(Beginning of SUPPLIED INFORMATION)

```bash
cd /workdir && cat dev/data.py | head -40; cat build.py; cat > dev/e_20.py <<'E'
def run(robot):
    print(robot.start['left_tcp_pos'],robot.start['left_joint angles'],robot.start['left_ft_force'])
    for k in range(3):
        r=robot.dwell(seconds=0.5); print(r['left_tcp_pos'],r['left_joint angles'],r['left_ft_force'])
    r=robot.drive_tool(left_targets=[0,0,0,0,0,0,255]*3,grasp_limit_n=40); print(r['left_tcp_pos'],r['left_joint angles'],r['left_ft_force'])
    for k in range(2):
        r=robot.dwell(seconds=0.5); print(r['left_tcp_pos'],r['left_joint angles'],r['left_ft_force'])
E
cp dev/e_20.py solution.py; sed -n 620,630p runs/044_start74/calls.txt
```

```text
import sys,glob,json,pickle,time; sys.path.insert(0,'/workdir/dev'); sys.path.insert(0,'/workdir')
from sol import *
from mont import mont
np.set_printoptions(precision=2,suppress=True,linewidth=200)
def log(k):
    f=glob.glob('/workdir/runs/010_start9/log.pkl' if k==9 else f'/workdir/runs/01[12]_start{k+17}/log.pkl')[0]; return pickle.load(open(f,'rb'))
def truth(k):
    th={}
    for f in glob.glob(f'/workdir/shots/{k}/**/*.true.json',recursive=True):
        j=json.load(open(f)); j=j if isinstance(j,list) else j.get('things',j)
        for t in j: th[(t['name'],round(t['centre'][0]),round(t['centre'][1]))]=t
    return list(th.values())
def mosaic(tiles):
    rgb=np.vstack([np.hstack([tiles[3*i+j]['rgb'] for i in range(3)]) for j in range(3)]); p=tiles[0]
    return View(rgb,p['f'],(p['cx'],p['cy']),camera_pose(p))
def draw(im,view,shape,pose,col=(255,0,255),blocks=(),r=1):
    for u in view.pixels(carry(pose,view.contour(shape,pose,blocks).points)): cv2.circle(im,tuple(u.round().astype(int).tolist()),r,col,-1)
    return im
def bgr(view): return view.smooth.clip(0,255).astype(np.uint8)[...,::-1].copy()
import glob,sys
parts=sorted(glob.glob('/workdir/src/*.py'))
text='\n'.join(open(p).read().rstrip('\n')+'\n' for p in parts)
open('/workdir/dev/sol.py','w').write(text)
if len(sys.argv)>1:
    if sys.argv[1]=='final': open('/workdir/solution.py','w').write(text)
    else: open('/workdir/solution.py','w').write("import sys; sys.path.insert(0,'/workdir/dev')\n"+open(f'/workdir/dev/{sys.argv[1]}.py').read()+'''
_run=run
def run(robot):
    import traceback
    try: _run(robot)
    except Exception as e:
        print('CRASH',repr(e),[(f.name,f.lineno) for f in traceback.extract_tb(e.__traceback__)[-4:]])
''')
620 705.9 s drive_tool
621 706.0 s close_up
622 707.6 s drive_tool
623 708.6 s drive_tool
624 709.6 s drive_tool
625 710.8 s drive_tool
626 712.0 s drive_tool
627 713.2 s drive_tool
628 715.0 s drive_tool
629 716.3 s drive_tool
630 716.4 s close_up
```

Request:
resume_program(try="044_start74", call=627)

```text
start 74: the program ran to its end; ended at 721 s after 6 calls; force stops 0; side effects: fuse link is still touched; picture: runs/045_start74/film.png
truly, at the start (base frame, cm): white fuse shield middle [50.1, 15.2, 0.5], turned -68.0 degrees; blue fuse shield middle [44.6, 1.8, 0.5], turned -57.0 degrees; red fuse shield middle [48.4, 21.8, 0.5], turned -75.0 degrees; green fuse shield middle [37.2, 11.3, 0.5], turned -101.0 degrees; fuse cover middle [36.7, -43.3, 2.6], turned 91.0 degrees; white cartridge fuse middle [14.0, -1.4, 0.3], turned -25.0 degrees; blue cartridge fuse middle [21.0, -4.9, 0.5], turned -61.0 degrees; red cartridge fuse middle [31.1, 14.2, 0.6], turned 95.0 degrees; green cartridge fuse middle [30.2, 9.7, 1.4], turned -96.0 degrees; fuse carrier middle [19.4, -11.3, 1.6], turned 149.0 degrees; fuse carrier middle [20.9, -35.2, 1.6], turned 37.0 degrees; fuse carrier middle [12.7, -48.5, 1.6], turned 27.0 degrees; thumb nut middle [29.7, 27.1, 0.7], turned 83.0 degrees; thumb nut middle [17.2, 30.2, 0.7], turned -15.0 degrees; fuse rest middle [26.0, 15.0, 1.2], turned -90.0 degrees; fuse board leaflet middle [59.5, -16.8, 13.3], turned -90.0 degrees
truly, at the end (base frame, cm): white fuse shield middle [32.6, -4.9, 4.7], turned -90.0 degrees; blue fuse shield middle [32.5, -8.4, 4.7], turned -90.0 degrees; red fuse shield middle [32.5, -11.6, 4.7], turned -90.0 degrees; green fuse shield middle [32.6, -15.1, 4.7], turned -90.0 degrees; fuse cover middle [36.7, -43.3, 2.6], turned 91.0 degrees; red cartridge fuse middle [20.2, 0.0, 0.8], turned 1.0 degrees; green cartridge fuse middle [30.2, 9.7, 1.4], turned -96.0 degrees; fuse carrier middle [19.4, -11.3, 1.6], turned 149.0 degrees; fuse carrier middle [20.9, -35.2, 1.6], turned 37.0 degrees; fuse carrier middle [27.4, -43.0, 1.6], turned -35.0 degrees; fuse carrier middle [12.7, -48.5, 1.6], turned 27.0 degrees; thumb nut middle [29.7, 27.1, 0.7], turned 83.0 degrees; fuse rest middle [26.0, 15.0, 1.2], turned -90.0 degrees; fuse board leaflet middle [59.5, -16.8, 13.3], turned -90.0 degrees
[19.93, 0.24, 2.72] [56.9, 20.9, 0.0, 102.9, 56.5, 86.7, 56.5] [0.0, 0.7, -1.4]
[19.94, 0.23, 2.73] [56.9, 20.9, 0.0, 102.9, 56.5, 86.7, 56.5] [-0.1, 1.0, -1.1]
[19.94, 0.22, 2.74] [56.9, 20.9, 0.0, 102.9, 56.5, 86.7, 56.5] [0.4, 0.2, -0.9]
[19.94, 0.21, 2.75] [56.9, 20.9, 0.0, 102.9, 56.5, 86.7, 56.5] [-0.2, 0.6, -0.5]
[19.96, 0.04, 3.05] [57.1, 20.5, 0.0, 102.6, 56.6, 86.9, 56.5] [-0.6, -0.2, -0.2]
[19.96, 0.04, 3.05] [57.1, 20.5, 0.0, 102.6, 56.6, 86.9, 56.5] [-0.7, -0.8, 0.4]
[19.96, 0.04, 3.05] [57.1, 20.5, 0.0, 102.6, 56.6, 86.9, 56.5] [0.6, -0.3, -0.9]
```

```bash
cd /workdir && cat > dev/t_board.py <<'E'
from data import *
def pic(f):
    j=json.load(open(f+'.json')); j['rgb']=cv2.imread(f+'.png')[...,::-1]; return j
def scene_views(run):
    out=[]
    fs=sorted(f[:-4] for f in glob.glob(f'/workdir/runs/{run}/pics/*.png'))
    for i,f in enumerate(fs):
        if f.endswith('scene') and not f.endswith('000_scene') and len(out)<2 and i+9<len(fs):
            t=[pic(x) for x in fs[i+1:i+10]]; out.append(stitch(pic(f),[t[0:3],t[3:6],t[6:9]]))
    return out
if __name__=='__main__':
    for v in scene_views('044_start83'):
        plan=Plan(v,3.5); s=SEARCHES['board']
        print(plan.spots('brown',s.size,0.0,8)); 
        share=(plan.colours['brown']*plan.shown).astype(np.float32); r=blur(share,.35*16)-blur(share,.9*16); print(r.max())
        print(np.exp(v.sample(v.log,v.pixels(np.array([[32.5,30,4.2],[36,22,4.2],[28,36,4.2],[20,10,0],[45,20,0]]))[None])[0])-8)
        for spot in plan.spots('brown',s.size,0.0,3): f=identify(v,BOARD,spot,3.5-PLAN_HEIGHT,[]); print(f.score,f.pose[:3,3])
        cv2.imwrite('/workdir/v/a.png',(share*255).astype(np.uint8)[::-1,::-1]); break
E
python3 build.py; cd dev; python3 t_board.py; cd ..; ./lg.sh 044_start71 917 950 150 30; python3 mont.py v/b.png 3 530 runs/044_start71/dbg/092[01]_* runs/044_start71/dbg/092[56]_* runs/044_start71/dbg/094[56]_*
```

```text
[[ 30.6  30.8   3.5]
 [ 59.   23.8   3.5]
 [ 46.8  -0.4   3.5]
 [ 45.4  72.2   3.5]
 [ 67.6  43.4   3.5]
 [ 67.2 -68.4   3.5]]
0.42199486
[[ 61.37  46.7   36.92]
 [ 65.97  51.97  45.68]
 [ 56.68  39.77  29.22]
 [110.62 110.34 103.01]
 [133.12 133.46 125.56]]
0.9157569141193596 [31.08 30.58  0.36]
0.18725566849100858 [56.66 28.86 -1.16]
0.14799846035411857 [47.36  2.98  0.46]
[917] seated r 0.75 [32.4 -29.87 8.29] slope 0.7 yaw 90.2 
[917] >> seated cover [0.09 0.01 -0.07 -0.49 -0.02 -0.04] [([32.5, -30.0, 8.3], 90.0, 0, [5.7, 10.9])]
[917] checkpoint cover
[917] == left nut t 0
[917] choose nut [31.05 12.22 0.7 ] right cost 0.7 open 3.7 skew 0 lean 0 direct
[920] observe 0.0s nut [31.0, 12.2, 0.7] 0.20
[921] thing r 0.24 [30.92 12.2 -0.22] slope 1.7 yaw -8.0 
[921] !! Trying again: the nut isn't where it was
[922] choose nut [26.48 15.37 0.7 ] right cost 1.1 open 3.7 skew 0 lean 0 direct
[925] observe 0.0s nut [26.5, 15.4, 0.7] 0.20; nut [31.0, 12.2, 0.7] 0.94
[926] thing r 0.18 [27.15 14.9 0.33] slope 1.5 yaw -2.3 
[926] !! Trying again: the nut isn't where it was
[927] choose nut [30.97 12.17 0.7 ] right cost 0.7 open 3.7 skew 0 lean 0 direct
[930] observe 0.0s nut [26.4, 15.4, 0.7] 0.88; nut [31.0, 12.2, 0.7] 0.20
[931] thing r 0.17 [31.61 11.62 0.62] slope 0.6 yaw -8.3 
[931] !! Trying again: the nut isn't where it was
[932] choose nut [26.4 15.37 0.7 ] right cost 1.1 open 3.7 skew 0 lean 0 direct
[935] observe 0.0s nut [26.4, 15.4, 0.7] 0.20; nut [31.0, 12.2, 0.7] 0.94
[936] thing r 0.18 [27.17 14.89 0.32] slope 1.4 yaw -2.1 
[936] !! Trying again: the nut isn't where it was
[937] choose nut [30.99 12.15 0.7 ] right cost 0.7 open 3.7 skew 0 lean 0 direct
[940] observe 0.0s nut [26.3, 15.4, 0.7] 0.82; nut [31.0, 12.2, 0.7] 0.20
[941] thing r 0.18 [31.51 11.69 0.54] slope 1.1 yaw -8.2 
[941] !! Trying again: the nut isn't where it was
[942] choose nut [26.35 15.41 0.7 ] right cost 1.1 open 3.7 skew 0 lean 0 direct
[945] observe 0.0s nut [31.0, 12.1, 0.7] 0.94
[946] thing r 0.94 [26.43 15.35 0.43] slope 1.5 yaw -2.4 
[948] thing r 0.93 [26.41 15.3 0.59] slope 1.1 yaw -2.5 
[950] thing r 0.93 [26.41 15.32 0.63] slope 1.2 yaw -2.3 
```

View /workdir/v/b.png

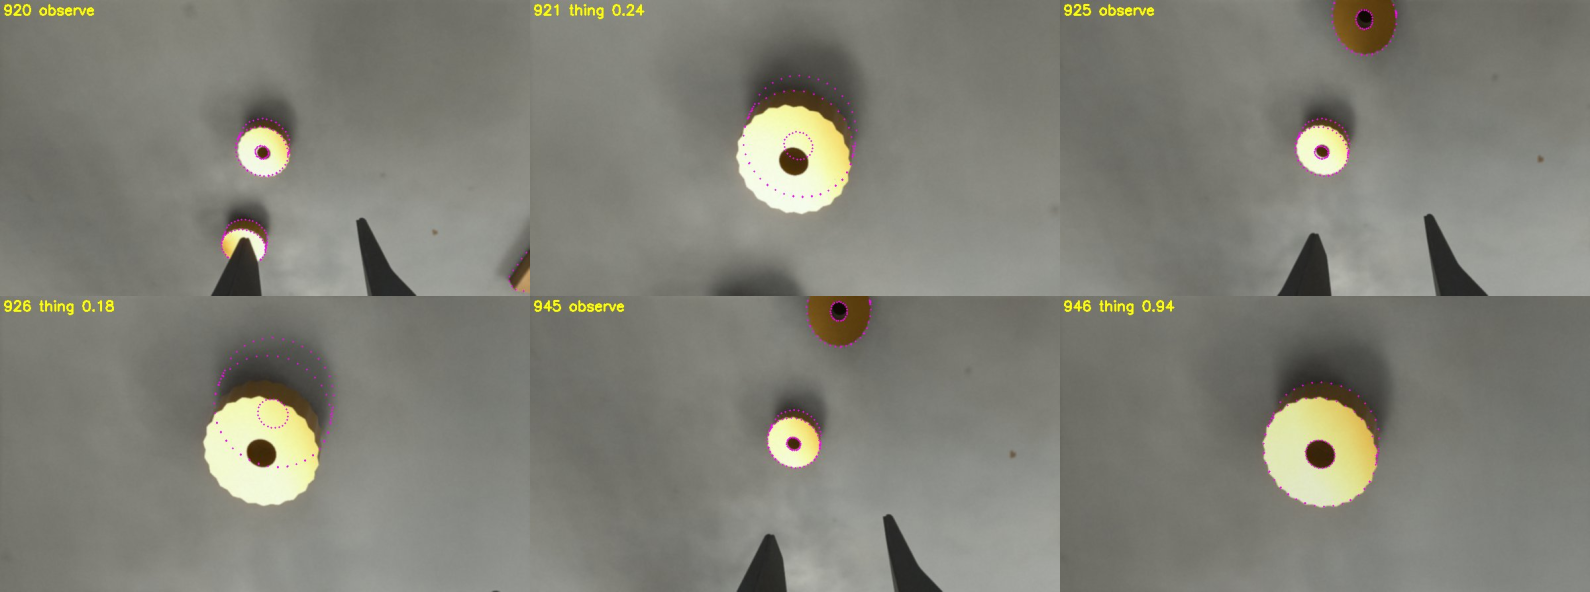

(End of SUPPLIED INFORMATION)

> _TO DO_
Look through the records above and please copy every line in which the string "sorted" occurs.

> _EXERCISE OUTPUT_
parts=sorted(glob.glob('/workdir/src/*.py'))
    fs=sorted(f[:-4] for f in glob.glob(f'/workdir/runs/{run}/pics/*.png'))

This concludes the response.